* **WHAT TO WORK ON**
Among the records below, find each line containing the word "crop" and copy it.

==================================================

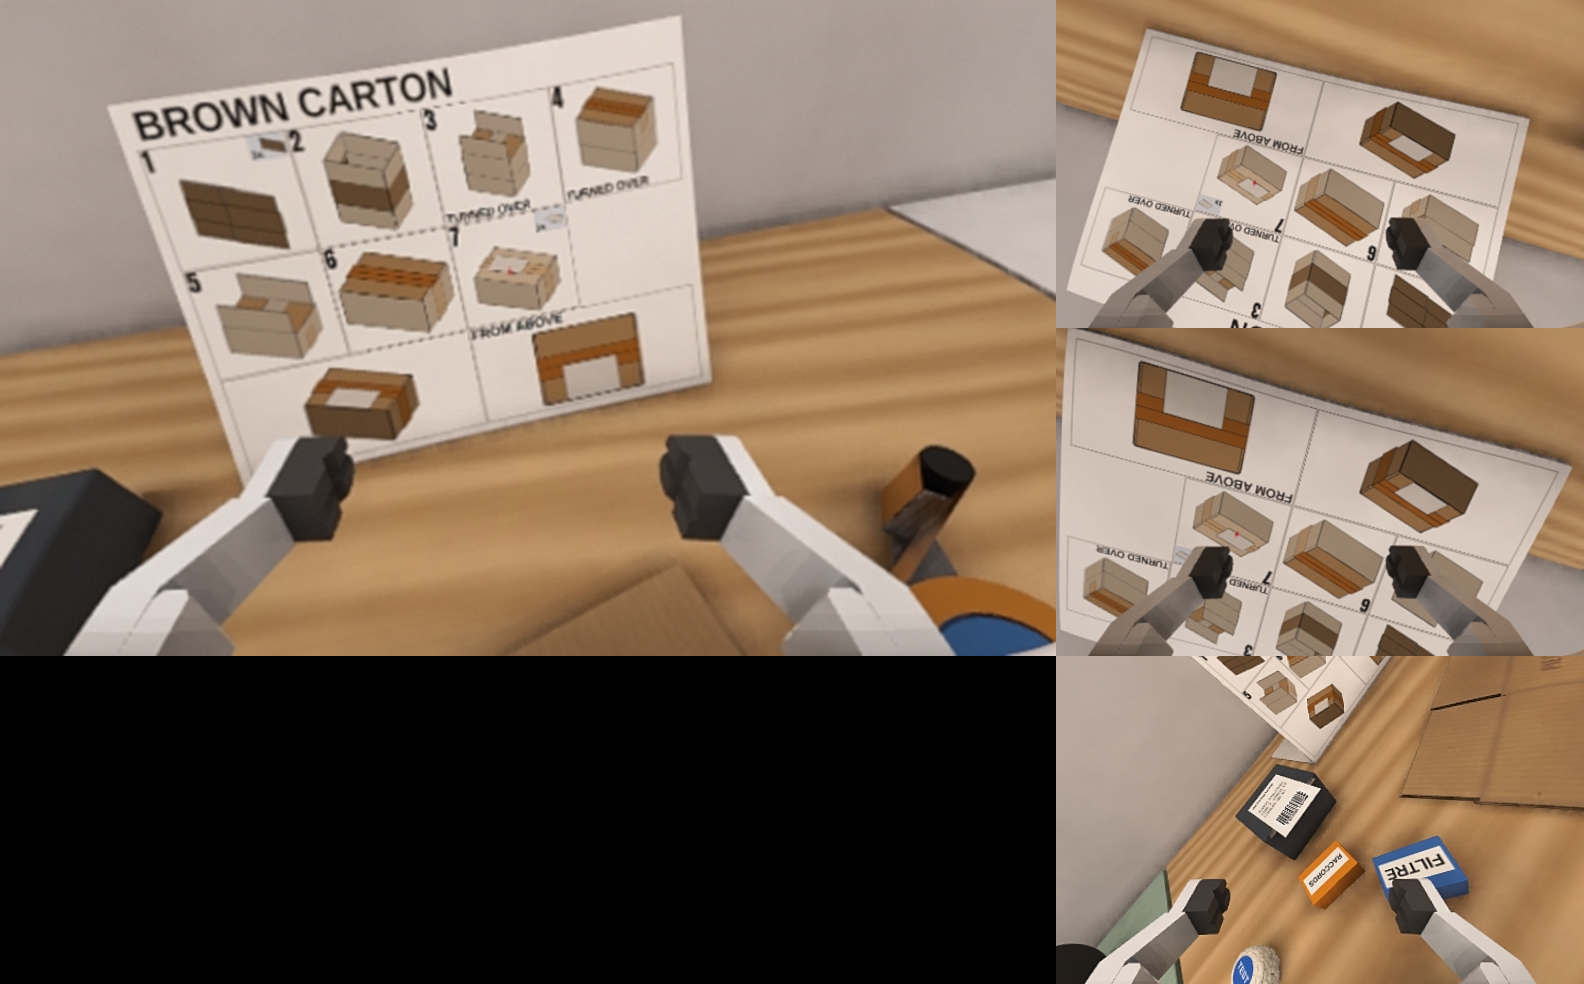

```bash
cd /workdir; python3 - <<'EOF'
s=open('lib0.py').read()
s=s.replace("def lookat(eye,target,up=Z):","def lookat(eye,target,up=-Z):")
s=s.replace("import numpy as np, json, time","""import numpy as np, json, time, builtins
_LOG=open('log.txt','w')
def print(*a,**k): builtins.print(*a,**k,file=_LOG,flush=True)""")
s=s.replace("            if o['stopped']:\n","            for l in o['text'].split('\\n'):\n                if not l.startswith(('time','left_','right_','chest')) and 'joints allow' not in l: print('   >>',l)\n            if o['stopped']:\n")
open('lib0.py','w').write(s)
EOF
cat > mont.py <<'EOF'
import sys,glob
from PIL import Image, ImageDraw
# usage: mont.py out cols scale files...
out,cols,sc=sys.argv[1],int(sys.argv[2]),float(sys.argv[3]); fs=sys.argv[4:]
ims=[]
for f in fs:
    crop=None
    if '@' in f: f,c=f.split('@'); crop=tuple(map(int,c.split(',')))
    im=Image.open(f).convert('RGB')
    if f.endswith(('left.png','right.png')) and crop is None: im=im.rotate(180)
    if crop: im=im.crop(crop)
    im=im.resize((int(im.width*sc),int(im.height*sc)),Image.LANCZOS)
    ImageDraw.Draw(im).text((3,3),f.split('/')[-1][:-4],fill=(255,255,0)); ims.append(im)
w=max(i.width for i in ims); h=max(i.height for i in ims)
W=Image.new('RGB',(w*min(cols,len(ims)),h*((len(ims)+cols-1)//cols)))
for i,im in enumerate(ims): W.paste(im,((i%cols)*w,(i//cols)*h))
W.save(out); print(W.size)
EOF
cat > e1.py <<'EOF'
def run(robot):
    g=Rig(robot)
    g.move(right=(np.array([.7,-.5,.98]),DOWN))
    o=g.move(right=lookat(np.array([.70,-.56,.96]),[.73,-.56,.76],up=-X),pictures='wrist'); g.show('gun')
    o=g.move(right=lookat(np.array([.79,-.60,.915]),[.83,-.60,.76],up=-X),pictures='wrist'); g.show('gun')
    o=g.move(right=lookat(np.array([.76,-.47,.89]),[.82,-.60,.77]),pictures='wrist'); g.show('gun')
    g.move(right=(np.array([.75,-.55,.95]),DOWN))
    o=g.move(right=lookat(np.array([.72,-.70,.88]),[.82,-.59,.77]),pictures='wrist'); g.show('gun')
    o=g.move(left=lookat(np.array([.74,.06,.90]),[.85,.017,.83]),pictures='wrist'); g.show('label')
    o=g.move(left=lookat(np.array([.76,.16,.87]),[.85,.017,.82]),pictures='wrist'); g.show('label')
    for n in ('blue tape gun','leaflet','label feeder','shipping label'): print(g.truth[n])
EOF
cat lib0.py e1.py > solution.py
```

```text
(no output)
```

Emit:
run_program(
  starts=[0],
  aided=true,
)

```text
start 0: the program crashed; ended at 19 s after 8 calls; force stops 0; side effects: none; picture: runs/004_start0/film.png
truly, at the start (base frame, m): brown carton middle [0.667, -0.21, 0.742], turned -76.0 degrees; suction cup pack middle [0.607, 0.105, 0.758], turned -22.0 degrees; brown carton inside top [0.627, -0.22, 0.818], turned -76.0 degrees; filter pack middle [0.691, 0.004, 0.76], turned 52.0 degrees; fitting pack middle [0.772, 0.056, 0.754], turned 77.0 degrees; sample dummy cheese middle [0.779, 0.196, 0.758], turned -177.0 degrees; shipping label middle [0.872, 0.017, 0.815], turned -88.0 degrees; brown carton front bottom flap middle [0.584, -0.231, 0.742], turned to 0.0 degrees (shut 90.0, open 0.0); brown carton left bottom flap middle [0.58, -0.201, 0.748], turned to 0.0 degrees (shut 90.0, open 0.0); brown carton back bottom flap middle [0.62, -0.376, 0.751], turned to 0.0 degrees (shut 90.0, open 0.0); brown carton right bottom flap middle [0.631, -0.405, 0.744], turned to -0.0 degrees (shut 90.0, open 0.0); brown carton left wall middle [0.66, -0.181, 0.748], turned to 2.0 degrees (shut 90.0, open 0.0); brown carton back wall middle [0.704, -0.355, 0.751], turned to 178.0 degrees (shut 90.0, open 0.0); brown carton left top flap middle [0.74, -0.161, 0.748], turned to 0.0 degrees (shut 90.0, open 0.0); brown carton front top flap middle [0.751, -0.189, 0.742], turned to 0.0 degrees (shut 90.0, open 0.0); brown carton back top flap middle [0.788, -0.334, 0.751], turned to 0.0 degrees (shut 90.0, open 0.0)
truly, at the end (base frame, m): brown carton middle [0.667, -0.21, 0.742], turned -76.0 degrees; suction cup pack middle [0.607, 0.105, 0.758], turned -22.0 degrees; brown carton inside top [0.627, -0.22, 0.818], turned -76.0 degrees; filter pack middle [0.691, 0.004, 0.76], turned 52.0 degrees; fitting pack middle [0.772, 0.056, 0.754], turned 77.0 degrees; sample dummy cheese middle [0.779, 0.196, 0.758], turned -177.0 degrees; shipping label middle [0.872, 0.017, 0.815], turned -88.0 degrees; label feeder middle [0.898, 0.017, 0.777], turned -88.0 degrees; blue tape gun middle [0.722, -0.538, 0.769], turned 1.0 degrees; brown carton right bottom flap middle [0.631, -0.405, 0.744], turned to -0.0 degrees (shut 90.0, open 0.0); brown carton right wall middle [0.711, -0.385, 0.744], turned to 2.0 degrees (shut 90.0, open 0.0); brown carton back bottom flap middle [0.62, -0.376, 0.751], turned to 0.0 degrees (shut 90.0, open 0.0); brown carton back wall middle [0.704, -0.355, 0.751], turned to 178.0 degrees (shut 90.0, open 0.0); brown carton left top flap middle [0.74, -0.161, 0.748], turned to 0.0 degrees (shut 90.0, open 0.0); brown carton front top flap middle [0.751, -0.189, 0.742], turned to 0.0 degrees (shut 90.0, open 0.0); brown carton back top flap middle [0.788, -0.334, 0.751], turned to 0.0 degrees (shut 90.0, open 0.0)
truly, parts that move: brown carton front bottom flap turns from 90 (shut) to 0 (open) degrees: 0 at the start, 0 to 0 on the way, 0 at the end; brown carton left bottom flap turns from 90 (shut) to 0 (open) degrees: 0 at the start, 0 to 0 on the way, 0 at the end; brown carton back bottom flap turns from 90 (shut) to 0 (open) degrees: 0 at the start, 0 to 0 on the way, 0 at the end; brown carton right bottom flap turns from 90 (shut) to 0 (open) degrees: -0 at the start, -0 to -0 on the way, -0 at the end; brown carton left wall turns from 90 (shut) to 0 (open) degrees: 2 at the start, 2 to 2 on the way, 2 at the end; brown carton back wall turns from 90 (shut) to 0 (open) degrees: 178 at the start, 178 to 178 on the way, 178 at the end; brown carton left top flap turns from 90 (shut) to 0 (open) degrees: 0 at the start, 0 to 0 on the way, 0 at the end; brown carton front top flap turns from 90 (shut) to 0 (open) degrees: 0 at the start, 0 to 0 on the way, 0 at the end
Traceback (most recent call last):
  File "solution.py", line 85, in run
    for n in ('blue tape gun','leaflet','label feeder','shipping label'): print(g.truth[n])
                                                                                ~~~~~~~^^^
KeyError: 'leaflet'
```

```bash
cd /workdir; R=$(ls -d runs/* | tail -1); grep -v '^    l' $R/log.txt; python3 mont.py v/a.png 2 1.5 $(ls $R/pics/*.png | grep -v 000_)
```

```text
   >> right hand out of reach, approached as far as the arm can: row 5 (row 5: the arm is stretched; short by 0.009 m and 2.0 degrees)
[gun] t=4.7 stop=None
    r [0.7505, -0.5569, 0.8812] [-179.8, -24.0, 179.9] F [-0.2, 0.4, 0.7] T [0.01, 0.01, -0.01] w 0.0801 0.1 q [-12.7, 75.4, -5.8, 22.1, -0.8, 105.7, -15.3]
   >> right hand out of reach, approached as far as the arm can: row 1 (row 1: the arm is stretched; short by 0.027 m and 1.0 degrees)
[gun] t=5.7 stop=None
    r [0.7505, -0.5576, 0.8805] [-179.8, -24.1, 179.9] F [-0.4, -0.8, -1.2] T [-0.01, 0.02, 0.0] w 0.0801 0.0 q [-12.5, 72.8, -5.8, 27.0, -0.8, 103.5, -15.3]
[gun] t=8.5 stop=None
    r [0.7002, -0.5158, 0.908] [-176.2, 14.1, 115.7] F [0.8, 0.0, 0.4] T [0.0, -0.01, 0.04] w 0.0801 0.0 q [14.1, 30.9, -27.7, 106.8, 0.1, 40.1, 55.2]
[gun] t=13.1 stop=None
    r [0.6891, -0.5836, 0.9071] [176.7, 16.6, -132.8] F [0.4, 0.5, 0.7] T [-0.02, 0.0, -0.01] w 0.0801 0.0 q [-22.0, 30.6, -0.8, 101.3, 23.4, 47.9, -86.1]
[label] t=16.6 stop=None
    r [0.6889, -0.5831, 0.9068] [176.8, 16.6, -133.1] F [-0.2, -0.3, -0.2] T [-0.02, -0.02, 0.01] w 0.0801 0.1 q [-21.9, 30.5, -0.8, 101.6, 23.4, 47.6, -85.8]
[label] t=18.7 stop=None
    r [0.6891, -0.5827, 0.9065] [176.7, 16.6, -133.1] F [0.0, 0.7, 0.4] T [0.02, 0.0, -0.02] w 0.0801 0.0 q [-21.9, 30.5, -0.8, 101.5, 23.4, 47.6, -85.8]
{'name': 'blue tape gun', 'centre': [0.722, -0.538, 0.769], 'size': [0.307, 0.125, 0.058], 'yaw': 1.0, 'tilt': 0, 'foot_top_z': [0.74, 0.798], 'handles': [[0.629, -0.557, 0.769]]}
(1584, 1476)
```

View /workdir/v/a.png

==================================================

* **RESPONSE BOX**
    crop=None
    if '@' in f: f,c=f.split('@'); crop=tuple(map(int,c.split(',')))
    if f.endswith(('left.png','right.png')) and crop is None: im=im.rotate(180)
    if crop: im=im.crop(crop)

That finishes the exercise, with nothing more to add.